[squeak-dev] Check syntactically valid code

Ian Trudel ian.trudel at gmail.com
Thu Apr 27 17:45:09 UTC 2017


2017-04-27 13:26 GMT-04:00 Levente Uzonyi <leves at caesar.elte.hu>:

> Hi Ian,
>

Hi again,


> I see a few issues with the code you attached:
> - #receiveData will only read at most 2000 bytes and will get the content
> of one or maybe more TCP packets. But if you have larger packets enabled on
> your network, it'll only read a partial packet. I suggest you use
> SocketStream, because you don't want to process packets but a stream of
> data.
>

SocketStream seems like a good idea.


> - if you want to handle multiple requests through a single TCP connection,
> you should come up with a protocol to separate the different calls, so that
> you know where a request starts and ends.
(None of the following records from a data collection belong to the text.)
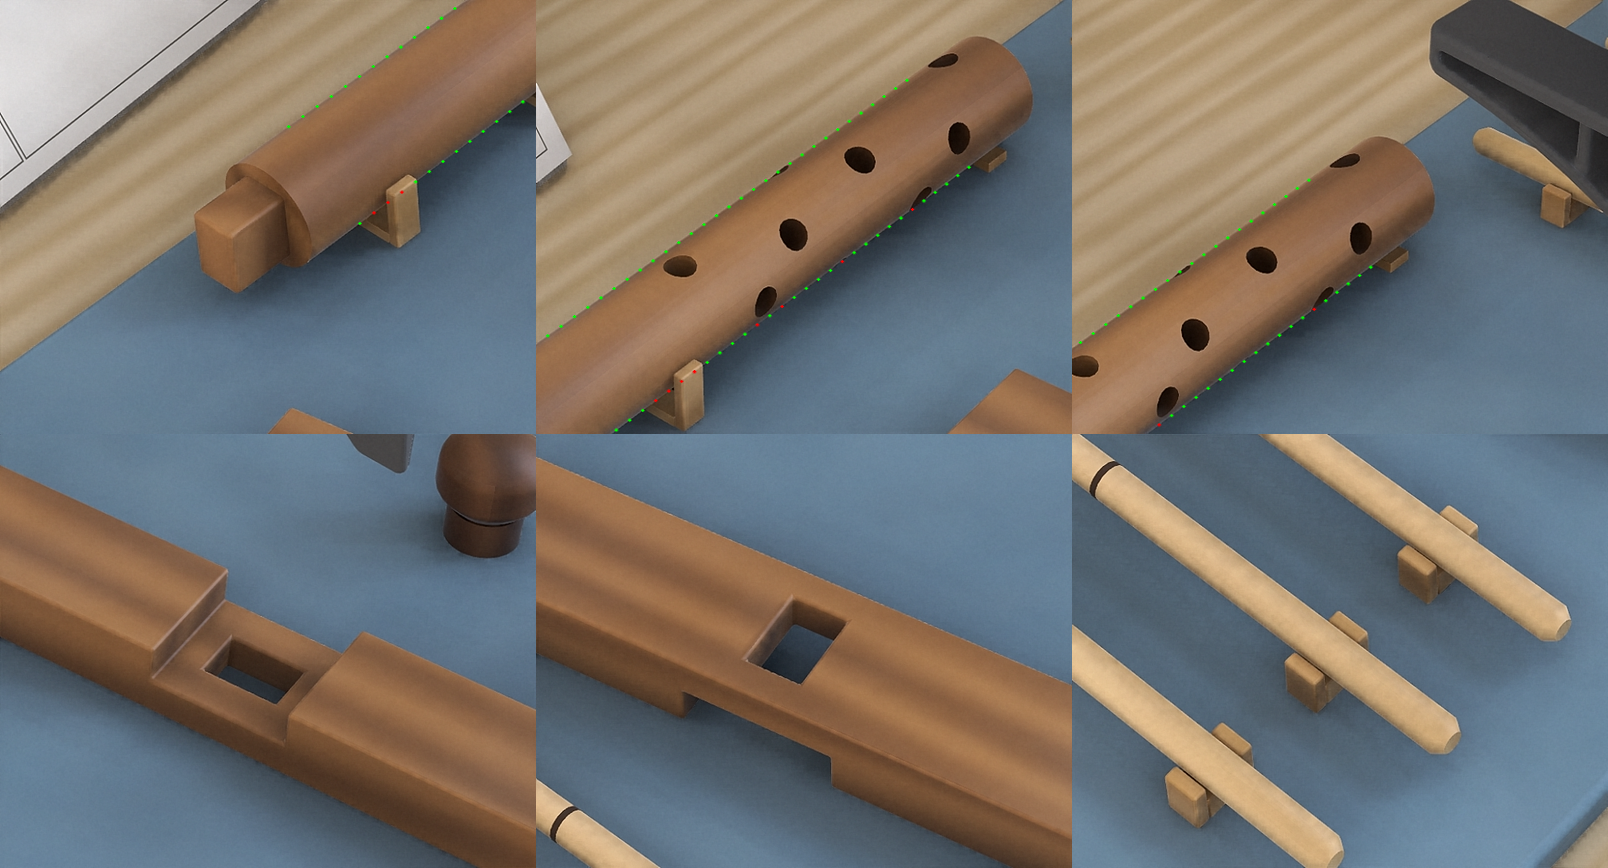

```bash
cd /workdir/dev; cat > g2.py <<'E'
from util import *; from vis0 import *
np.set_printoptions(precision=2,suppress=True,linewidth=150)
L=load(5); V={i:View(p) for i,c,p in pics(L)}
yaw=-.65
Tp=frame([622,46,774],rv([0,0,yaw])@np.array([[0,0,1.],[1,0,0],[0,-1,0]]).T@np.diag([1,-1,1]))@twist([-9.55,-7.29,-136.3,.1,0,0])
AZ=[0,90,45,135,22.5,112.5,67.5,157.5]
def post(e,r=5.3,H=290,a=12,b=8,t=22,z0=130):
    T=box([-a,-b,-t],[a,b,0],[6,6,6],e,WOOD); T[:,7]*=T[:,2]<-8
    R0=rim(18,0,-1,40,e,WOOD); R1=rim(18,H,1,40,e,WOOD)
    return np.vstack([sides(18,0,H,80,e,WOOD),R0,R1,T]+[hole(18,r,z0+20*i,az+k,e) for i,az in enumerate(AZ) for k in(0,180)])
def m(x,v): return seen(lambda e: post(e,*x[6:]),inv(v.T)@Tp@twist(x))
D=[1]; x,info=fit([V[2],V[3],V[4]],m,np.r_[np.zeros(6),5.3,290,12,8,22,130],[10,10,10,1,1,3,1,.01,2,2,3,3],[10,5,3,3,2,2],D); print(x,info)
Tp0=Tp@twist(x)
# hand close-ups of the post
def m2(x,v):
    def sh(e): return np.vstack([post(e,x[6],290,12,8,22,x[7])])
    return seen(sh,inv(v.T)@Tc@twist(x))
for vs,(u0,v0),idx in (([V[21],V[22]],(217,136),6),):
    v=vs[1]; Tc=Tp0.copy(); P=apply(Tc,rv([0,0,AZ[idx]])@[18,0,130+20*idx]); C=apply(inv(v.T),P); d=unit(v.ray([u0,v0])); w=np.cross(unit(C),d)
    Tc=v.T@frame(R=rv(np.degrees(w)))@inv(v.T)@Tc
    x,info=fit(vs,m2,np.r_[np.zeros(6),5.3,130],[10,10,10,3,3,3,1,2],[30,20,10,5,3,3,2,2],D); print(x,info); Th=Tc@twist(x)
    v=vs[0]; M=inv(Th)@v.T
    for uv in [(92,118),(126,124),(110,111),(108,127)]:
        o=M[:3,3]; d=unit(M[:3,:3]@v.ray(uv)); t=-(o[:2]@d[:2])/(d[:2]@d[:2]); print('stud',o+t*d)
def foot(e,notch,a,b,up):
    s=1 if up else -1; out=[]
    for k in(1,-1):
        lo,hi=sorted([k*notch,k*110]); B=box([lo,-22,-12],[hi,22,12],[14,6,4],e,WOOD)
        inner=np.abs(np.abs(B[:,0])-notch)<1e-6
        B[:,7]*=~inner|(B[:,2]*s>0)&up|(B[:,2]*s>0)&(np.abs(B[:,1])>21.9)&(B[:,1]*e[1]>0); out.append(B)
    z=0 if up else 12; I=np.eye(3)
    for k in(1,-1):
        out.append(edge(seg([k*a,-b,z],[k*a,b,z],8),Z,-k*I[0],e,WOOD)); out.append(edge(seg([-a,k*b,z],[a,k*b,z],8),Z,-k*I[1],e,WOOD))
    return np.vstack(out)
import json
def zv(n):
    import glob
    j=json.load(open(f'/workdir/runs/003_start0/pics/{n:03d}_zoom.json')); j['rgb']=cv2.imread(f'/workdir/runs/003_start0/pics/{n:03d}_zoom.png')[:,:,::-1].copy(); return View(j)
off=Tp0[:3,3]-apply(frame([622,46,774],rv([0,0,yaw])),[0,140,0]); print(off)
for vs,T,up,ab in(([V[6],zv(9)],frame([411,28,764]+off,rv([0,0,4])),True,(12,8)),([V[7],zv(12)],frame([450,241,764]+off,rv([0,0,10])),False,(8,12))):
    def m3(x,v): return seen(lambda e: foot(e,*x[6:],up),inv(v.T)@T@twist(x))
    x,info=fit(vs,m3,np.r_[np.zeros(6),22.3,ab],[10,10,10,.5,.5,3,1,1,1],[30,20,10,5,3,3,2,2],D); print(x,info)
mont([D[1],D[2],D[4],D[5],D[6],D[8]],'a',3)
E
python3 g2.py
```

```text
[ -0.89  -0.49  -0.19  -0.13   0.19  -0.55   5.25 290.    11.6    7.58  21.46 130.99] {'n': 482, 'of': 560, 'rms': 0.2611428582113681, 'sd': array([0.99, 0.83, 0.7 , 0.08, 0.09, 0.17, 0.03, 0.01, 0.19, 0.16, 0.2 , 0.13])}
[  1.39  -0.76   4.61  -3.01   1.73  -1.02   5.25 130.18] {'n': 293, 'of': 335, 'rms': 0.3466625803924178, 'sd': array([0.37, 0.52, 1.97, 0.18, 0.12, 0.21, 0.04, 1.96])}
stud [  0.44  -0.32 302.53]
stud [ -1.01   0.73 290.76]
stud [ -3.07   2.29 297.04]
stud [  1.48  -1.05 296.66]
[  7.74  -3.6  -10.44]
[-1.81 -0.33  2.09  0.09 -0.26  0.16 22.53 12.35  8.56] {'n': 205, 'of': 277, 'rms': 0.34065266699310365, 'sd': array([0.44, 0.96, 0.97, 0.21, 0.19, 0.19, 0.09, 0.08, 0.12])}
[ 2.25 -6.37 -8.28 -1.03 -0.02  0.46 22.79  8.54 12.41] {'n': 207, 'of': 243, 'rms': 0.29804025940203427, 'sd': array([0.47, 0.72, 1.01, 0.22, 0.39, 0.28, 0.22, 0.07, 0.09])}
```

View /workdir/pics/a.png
For example, you could just write
> 2 bytes, the length of the source string and then the source string itself.
> Or you could use Smalltalk's chunk format. Or whatever you come up with
> that fits your needs.
>

Yes, I was thinking about sending length of the source code first. That
would certainly allow SyntaxServer to know how many bytes to expect.

- locking is unnecessary for a single variable. As long as there's no real
> message send (non-failing primitives are not real sends) or backwards jump
> (loop) in your code, it'll be thread safe.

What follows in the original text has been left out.